Acaso el criterio a tener en cuenta no sea si se ficcionaliza o no lo que se pone en escena; más bien es la escenificación misma lo que vincula los memoriales al Holocausto con lo que Jeremy Rifkin define como lo más esencial de la nueva economía: la compra y venta de experiencias. Memoriales como el que la arquitecta Maya Lin diseñó para conmemorar los muertos en la guerra de Vietnam o el Museo Judío de Libeskind, que alegoriza la desaparición efectuada en el Holocausto, producen una experiencia de temor, asombro y respeto, en el sentido de la palabra Ehrfurcht, que Kant usa para describir el efecto de lo sublime en su Crítica del juicio.

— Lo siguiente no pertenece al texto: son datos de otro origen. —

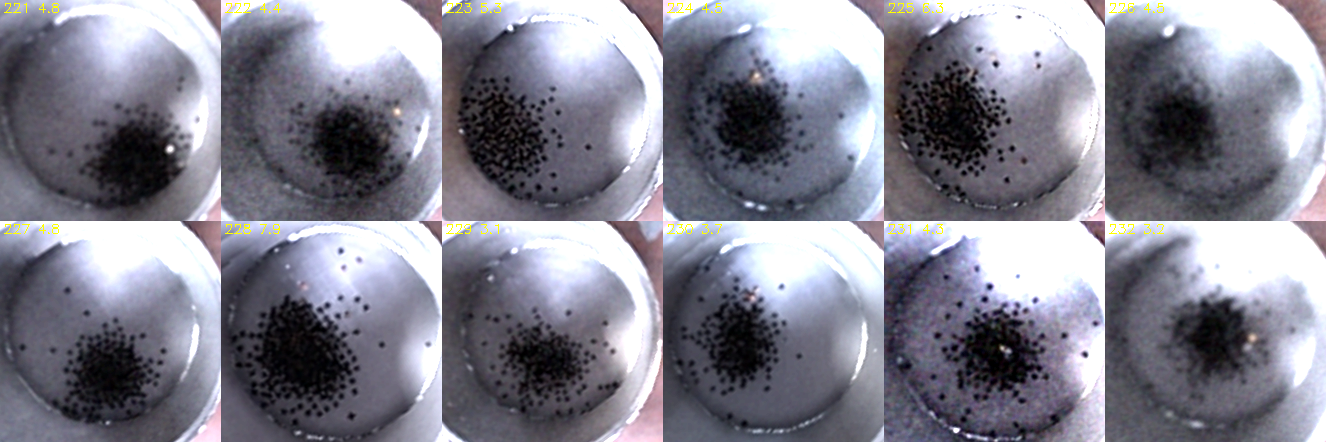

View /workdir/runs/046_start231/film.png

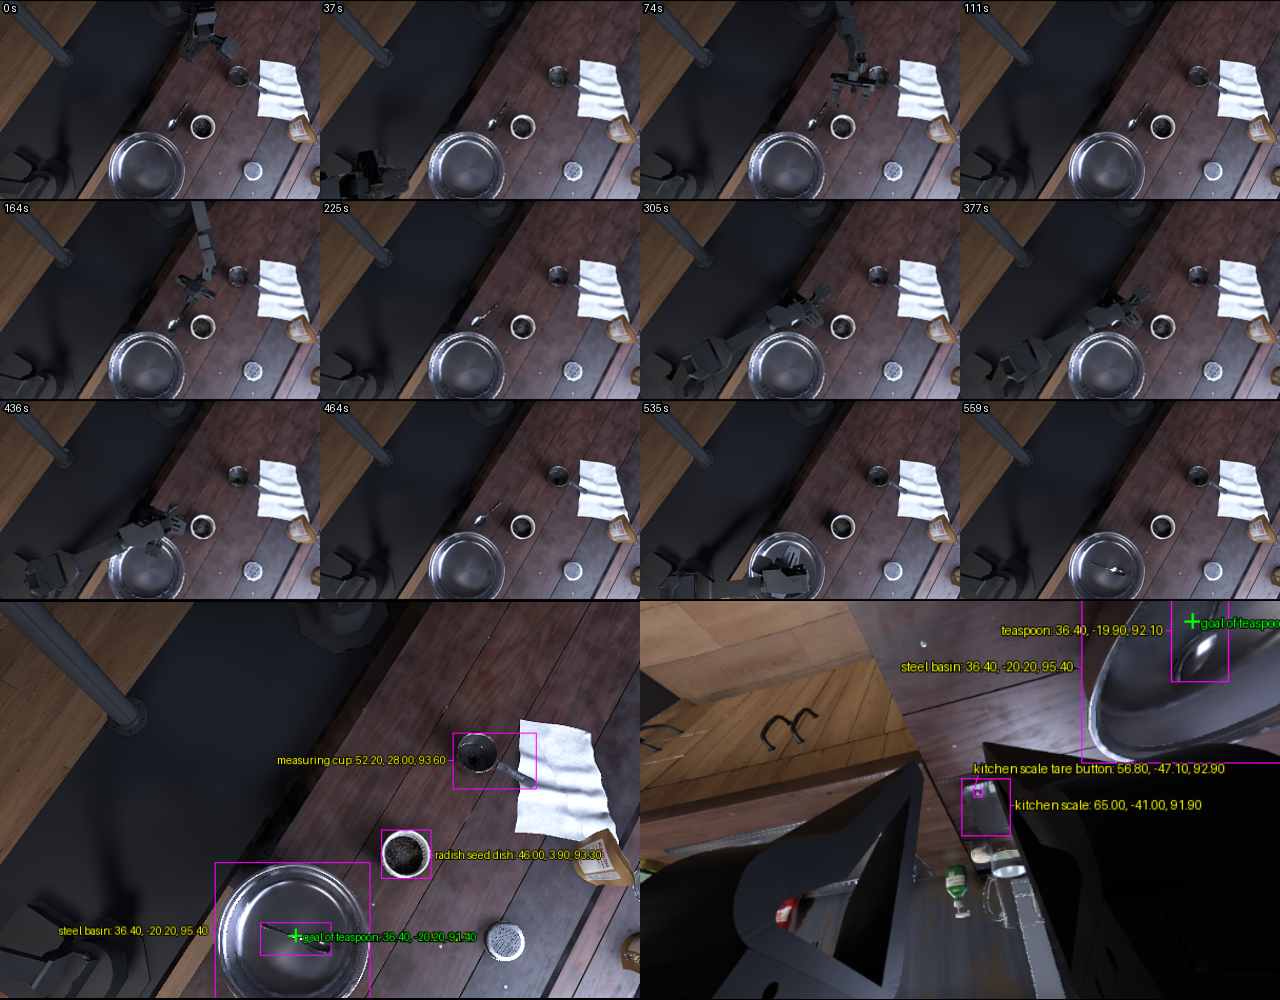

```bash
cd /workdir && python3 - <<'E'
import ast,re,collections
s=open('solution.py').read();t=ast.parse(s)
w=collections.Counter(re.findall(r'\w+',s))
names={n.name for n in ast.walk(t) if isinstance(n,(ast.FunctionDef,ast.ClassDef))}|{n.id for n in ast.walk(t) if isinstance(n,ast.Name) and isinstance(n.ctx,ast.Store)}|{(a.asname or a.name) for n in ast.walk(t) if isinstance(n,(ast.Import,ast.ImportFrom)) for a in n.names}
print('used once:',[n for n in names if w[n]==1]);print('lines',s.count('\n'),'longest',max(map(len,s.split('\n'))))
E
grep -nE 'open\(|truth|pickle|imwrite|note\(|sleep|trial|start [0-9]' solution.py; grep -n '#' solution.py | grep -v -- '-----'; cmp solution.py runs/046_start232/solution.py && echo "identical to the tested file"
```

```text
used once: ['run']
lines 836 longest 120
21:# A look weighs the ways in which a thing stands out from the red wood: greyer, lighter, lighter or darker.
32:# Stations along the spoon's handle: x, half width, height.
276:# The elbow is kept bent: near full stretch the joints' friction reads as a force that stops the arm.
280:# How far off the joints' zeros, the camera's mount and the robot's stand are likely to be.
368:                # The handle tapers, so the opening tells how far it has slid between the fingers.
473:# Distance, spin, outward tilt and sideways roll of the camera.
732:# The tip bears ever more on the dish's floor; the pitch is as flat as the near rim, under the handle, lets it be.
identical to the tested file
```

La enumeración de miles de nombres de los desaparecidos en el primer caso o el número espantoso de calaveras en el memorial Choeung Ek, y la creación de desplazamientos y vacíos en el Museo Judío conducen a una perplijidad ante la inmensidad, que a su vez produce un sentimiento aplastante de temor y de respeto. Para Kant, esta experiencia de lo sublime es acompañada por una intuición de la ley moral; pero es justamente esa intuición lo que se transforma cuando lo sublime se mercantiliza y los visitantes andan en busca de una nueva experiencia exótica.
Acaso se trate de un sublime posmoderno, como propuso Jameson. En un entorno social en que los medios y la publicidad acostumbran a la intensidad fragmentaria, se necesita aguzarla cada vez más, como en los reality shows. De ahí que la sociedad del espectáculo y los visitantes convertidos en consumidores, exigen cada vez más la dosis de sublime que aporta el desastre.
El gran desafío del memorialismo es, pues, reconectar la experiencia de lo real con algún horizonte moral, no el del fundamentalismo religioso que proporciona, como la otra cara del consumismo, una dosis de sublime, pero tampoco el discurso burocratizado de los derechos humanos ni el del fácil entretenimiento pedagógico.